We often make telnoye from pike-perch. It’s best to run the fillet through a meat grinder using a plate with small holes not once but twice. This gives the same result as the “pounding fish in a mortar” that we read about in ancient sources.
Here is a modern take on telnoye: minced fish cutlets with fish filling. Who says it’s old fashioned?
Pike-perch Telnoye
Ingredients
- 1.2 kilos (2.6 lb) pike-perch fillet (without skin)
- 200 g (7 oz. or ¾ c + 2 Tbsp) butter at room temperature
- 100 g (3.5 oz or ½ c) clarified butter
- 200 ml (7.25 oz or generous ½ c) light cream (10% fat)
- 150 g (5.3 oz or 1 ½ c) stale white bread
- 1 medium onion
- salt, black pepper to taste
- 2 eggs, breadcrumbs
Instructions
- Grind about 3/4 of the fish through a meat grinder.
- Soak the white bread in cream and then squeeze out the excess liquid.
- Put the fish through the meat grinder again along with the moist, softened bread.
- Add butter, salt and pepper to the mince. Mix thoroughly.
- Dice the remaining 1/4 of the fillet into small pieces.

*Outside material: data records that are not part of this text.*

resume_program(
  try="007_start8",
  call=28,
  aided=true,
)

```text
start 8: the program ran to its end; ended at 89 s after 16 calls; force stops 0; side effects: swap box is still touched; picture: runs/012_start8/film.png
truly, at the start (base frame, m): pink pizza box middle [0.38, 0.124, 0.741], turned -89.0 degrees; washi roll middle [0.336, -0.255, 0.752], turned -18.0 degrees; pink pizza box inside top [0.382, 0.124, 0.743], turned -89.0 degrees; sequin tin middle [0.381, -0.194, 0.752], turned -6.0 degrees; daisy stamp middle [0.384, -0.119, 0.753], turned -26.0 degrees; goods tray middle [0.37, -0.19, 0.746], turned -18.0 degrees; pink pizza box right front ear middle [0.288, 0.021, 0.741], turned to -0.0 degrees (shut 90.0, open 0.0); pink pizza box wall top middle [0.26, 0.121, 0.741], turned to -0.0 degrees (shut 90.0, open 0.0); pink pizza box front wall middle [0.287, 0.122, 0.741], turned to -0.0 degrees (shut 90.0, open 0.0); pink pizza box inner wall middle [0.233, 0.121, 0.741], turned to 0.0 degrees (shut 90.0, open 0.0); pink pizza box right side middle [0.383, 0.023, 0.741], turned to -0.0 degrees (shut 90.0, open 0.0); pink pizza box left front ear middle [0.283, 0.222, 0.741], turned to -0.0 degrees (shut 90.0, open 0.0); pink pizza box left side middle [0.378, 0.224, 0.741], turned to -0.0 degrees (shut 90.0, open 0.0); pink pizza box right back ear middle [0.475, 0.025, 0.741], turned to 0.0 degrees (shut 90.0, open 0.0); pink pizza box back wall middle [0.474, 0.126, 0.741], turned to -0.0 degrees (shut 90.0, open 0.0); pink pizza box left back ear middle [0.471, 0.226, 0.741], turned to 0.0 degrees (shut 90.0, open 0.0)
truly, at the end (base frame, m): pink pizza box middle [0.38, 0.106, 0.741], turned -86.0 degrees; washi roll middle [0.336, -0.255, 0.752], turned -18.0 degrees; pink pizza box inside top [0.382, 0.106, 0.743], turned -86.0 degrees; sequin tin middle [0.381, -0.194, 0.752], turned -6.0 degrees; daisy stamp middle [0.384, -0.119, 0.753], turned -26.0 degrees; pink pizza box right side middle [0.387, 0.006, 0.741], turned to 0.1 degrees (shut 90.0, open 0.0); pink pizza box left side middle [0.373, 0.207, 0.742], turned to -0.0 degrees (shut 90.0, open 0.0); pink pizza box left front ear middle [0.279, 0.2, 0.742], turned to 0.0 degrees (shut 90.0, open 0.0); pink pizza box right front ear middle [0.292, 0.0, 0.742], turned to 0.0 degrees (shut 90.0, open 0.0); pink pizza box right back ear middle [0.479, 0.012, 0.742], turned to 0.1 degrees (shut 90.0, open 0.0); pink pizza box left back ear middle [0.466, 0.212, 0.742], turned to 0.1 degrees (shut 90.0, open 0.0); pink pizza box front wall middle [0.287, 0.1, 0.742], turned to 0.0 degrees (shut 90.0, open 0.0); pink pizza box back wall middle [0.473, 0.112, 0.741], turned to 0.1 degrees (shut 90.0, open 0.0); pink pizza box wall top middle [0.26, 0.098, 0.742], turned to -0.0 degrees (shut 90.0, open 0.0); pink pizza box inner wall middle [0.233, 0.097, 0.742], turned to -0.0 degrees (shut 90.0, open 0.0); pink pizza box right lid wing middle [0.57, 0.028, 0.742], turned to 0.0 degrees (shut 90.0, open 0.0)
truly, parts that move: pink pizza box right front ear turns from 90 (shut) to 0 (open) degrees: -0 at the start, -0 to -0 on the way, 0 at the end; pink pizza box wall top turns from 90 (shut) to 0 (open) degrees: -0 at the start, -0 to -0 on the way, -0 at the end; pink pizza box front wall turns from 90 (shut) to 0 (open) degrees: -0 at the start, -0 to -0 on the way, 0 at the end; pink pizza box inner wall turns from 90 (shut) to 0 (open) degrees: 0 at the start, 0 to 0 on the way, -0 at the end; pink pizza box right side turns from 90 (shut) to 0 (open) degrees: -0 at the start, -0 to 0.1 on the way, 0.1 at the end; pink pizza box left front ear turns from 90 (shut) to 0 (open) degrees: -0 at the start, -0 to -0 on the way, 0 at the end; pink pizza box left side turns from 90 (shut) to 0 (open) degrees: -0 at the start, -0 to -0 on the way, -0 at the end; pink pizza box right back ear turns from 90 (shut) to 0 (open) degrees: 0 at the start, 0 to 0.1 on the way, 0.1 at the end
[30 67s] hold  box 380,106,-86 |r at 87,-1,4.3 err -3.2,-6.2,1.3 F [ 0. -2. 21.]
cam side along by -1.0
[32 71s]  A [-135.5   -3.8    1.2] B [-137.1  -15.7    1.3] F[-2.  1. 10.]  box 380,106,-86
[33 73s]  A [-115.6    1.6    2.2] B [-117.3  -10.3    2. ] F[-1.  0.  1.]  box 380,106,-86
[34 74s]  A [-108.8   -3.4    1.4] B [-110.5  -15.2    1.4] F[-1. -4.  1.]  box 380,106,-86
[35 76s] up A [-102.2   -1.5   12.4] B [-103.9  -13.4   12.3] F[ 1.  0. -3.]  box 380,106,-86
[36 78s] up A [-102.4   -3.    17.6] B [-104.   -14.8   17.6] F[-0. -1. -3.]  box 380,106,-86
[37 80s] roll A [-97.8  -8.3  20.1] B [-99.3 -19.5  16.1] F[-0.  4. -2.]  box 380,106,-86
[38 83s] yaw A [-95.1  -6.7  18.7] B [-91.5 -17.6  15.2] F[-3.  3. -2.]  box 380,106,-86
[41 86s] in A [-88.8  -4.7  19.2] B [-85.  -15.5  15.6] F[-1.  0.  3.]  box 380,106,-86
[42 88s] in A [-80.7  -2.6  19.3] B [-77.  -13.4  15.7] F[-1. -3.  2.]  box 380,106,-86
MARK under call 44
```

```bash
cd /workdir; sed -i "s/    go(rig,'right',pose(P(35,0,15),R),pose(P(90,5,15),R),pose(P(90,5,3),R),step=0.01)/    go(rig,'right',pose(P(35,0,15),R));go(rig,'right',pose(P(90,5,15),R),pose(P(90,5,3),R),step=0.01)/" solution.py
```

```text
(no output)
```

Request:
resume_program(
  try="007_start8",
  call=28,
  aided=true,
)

- Mince the onion and lightly sauté in clarified butter. When it is soft and cooled, add to the minced fish mixture and combine well. Salt and pepper to taste.
- Form the minced fish mixture into patties. Flatten each patty with a knife, put a spoonful of diced fish in the middle. Pull the edges of the patty into the middle over the diced fish and seal. Form the patties into crescents. Tip: This is easier if you work on a table dampened with cold water.
- First place the patties in a bowl with the beaten eggs and then in the breadcrumbs.
- Sauté the patties in hot clarified butter in a pan with a thick bottom.
Serve with green peas, fried potatoes or other side dishes along with sauces: white sauce, tomato sauce or crayfish sauce.